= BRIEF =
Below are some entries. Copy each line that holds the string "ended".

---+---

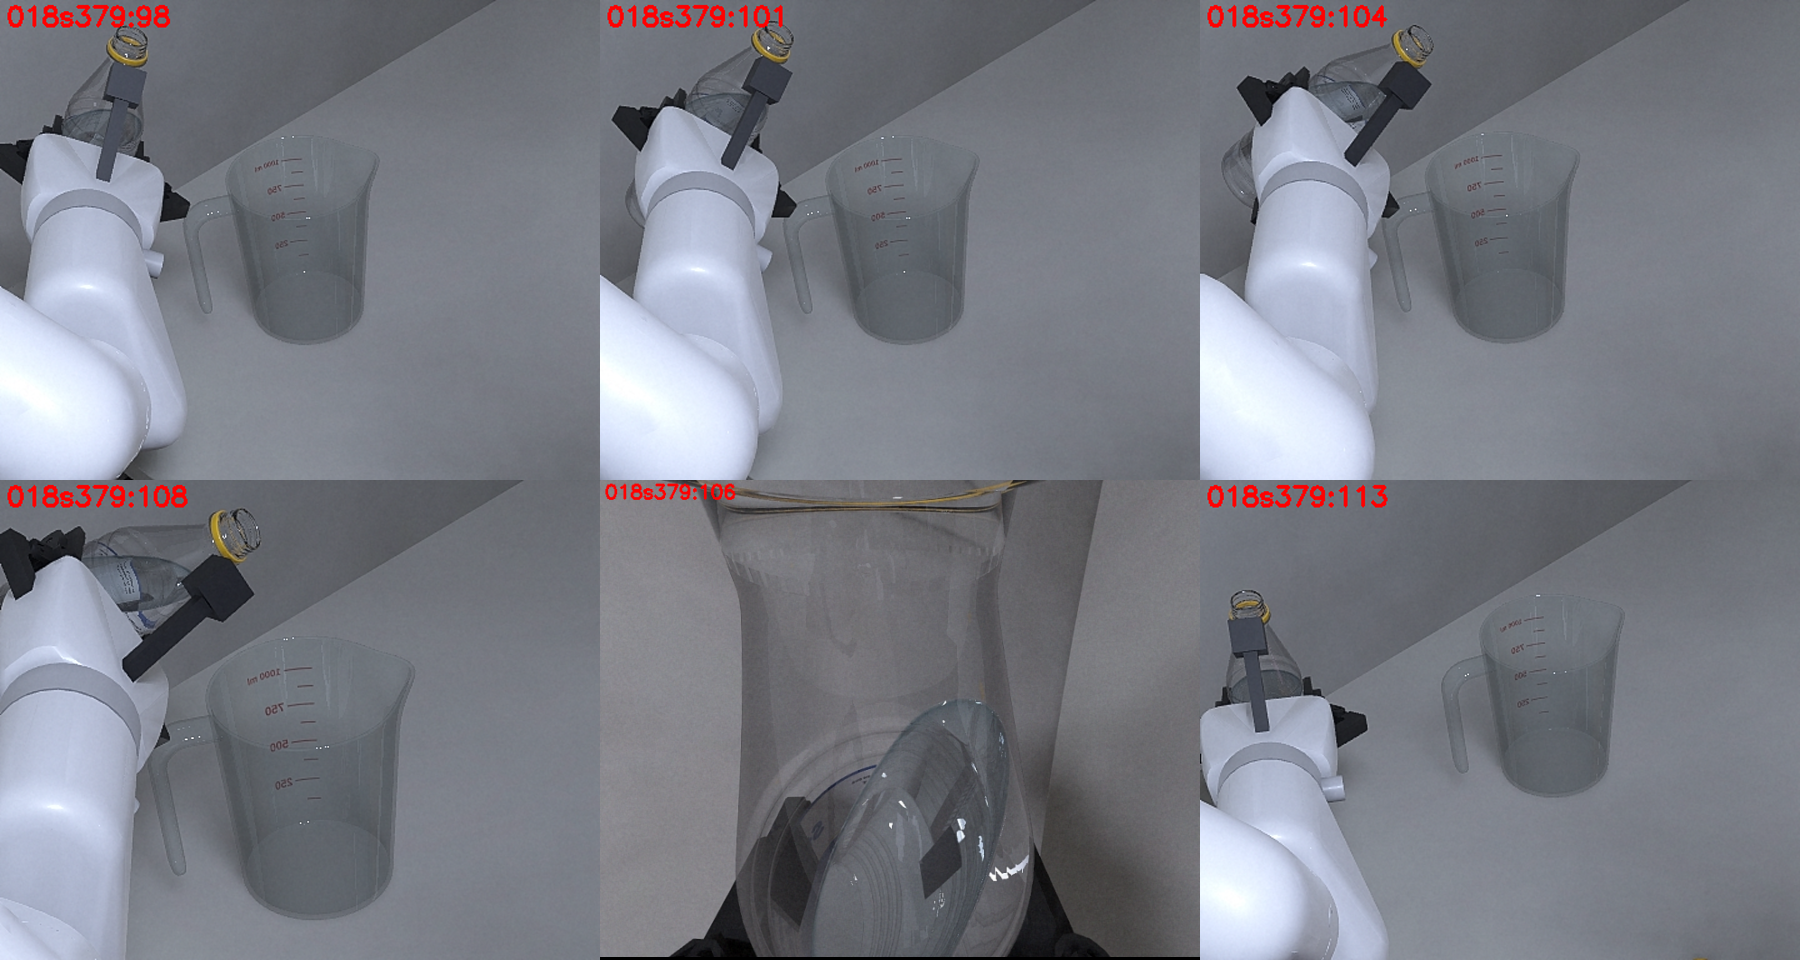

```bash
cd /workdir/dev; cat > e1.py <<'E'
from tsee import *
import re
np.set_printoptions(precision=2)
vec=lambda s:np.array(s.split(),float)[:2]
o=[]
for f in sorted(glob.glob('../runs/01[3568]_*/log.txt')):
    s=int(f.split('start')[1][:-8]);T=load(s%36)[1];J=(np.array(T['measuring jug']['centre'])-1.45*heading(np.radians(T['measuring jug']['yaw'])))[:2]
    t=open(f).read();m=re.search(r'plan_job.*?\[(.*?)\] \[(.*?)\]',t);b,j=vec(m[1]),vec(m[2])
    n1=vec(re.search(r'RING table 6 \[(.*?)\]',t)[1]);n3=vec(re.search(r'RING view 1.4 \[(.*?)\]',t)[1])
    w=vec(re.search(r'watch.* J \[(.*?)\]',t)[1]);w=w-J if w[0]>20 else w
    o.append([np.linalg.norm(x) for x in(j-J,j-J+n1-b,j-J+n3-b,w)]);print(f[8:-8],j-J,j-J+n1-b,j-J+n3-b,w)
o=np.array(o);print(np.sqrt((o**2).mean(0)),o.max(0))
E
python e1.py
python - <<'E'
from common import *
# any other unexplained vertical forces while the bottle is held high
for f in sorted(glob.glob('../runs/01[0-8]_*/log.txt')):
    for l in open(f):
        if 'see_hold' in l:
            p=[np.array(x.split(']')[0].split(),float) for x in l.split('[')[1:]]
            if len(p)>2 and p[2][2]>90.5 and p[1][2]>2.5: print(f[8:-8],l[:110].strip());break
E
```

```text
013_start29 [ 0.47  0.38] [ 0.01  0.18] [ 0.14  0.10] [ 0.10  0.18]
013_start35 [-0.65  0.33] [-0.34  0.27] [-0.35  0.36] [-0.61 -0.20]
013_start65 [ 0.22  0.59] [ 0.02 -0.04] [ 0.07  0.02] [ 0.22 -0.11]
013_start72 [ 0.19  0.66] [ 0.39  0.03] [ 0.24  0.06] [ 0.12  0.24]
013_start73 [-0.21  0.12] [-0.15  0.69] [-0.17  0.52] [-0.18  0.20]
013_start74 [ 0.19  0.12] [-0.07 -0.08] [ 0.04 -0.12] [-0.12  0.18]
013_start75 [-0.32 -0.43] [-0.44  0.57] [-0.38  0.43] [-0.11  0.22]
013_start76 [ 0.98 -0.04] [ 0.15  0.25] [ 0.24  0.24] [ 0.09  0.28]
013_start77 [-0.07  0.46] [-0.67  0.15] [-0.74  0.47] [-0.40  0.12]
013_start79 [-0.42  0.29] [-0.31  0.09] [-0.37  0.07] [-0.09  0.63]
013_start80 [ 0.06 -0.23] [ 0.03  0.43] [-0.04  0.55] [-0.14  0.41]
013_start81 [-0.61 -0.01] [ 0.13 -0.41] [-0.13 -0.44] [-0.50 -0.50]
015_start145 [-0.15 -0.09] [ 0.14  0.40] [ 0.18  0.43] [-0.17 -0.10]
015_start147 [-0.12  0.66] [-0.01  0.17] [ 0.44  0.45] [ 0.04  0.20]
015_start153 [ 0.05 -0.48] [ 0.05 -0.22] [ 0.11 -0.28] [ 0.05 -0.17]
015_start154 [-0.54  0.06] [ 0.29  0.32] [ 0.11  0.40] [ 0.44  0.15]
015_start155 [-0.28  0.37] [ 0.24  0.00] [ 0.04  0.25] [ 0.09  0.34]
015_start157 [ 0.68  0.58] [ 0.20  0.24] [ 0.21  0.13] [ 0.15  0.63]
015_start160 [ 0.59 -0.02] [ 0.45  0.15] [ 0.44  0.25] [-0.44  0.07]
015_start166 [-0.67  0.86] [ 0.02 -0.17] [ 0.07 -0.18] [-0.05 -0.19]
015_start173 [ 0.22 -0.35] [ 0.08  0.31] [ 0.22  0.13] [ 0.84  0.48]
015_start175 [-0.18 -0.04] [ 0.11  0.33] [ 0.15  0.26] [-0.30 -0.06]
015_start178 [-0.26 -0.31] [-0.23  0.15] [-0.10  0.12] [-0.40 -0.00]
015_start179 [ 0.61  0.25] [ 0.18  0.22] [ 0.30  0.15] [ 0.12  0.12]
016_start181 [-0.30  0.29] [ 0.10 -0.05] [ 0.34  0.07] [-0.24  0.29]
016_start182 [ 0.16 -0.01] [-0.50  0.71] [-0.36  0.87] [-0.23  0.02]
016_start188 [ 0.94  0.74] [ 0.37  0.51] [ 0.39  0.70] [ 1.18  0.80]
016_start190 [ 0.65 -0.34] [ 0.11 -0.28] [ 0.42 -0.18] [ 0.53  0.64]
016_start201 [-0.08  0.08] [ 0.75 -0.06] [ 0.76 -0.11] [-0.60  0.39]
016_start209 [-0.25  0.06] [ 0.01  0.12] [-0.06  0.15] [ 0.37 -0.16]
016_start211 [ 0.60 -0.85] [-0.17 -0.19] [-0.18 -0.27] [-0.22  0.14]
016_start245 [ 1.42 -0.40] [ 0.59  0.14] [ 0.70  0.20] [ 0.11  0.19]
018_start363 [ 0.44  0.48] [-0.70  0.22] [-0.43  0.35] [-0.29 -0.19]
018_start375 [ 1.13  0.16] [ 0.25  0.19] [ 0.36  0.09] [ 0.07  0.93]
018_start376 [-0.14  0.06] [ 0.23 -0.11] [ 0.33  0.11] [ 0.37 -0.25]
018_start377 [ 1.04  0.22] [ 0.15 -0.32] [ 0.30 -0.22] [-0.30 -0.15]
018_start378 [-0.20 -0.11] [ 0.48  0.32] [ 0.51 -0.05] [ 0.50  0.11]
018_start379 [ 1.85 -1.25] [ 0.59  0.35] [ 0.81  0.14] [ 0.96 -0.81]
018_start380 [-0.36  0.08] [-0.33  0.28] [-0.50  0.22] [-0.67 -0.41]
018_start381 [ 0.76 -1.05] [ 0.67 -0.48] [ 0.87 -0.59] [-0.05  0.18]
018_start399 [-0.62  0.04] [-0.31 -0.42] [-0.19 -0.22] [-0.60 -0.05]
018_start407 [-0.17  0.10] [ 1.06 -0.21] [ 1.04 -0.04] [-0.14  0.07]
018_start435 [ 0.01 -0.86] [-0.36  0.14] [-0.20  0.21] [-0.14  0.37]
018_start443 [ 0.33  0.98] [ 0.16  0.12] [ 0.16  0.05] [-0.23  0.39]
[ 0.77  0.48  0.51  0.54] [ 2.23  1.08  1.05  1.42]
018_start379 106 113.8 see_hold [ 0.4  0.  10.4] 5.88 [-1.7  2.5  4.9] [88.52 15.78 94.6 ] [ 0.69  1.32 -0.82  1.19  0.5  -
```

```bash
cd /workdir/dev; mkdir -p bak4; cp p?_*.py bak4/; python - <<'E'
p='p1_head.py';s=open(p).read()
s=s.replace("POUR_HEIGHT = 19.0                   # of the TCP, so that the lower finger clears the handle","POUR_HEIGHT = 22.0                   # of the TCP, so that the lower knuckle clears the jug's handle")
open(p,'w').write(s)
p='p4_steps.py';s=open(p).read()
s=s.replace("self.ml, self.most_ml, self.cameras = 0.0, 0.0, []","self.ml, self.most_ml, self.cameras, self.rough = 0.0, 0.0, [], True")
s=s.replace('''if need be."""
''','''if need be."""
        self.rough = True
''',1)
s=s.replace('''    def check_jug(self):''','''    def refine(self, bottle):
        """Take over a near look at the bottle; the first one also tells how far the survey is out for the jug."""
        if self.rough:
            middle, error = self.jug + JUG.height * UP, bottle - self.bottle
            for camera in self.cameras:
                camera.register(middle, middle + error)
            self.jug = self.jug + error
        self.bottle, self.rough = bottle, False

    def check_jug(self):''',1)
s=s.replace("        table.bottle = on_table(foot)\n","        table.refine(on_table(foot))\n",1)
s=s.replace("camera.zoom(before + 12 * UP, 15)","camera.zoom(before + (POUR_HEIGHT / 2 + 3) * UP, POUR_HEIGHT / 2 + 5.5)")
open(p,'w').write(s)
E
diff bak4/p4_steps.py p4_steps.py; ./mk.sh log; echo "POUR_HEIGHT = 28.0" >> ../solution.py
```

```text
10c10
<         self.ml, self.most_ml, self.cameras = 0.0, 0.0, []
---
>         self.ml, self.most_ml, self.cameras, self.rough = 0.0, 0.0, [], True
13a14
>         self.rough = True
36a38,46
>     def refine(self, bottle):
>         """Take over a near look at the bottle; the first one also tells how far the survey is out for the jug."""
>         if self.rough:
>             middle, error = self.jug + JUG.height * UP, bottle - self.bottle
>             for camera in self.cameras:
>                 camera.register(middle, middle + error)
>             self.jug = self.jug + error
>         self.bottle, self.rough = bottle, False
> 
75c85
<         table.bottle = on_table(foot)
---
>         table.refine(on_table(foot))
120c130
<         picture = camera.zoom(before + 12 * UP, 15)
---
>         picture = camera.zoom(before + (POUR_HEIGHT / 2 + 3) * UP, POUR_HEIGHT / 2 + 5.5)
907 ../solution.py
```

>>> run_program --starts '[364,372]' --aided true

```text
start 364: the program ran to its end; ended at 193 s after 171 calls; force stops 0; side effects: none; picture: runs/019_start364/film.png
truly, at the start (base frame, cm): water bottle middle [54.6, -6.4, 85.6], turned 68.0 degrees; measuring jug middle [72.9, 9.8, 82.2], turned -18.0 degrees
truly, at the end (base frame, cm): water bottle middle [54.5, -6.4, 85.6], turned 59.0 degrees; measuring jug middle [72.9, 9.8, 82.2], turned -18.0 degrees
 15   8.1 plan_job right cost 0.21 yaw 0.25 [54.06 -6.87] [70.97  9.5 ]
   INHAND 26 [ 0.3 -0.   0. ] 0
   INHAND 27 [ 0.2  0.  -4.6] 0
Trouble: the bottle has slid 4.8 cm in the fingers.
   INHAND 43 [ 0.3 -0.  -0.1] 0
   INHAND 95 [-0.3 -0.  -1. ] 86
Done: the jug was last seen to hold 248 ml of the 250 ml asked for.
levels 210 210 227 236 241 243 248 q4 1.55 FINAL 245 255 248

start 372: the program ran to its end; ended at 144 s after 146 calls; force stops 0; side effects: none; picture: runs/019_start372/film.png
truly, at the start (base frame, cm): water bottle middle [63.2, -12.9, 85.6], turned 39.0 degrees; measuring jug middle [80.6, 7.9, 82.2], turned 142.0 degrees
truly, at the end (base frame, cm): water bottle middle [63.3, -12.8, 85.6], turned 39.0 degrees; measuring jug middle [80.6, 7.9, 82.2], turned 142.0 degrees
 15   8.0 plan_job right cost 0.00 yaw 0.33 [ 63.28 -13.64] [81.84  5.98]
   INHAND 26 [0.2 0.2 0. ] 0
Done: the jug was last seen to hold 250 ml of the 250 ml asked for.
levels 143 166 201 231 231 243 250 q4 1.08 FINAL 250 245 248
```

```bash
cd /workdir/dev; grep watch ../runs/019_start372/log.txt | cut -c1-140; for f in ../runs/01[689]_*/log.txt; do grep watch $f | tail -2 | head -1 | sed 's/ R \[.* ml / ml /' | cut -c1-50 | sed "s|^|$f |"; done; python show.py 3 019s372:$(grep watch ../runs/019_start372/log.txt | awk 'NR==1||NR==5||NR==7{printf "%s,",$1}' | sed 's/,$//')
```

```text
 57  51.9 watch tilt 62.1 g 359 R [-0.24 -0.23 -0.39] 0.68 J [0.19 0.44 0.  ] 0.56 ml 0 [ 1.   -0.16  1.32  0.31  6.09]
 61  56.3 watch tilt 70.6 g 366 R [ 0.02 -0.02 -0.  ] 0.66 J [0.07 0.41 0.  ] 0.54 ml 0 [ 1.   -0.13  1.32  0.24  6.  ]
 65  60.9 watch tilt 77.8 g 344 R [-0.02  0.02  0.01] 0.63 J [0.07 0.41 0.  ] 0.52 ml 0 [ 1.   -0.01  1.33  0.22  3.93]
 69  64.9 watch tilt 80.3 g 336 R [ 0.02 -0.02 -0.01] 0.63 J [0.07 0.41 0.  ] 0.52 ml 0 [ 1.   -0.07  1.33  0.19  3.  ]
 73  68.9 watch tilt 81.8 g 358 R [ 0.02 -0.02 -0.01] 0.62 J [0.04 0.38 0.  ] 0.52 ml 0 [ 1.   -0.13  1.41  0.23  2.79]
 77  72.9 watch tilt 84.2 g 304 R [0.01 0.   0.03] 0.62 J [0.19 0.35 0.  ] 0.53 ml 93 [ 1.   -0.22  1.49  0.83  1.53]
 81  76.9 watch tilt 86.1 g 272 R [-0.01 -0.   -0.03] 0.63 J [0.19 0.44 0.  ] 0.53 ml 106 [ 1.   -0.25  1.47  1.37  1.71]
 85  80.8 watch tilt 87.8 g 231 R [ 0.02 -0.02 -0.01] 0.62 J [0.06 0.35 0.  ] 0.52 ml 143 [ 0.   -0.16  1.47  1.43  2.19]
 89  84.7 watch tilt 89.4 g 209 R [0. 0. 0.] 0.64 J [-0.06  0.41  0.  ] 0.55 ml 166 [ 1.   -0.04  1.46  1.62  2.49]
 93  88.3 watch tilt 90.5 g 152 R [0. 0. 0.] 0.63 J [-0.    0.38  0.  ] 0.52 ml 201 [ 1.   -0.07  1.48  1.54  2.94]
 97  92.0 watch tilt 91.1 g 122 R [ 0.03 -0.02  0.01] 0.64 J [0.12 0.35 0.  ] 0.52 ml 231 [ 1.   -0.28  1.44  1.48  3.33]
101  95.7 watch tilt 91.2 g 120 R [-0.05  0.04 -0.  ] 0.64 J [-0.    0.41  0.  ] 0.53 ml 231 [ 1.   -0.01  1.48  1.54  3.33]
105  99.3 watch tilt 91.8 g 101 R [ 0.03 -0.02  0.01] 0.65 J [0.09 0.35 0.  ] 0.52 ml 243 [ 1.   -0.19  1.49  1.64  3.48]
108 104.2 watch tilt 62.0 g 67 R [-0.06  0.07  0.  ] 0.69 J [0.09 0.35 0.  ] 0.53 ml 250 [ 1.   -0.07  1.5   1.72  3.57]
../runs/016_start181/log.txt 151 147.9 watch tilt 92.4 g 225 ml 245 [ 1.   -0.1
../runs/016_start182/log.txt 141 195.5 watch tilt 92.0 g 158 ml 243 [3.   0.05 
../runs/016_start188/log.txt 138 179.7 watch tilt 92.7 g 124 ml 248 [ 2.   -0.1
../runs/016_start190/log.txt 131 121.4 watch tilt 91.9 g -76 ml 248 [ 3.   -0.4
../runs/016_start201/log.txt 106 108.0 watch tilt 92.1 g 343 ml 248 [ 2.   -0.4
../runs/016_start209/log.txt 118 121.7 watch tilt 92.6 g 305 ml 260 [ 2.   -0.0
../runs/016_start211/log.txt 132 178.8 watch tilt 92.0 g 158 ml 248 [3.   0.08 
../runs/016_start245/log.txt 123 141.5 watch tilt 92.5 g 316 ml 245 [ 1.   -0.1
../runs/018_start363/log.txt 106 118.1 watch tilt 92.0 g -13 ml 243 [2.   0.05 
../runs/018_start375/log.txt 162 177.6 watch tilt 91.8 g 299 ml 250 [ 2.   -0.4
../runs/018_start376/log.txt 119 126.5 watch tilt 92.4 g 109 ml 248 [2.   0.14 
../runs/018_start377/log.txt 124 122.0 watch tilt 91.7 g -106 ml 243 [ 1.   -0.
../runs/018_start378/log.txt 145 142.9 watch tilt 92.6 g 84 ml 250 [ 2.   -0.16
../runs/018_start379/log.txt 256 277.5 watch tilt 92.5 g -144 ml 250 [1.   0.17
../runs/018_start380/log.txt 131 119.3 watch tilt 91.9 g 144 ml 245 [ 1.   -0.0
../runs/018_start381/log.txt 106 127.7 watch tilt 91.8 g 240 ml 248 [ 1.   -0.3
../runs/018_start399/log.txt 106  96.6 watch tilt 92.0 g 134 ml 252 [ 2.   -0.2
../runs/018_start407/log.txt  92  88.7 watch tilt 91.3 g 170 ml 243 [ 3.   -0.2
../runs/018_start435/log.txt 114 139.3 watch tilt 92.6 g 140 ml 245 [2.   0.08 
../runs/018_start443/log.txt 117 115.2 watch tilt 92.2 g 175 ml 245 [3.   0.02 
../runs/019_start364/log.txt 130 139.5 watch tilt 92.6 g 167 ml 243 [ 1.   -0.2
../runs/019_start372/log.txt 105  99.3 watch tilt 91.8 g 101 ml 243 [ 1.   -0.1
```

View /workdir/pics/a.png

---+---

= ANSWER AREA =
start 364: the program ran to its end; ended at 193 s after 171 calls; force stops 0; side effects: none; picture: runs/019_start364/film.png
start 372: the program ran to its end; ended at 144 s after 146 calls; force stops 0; side effects: none; picture: runs/019_start372/film.png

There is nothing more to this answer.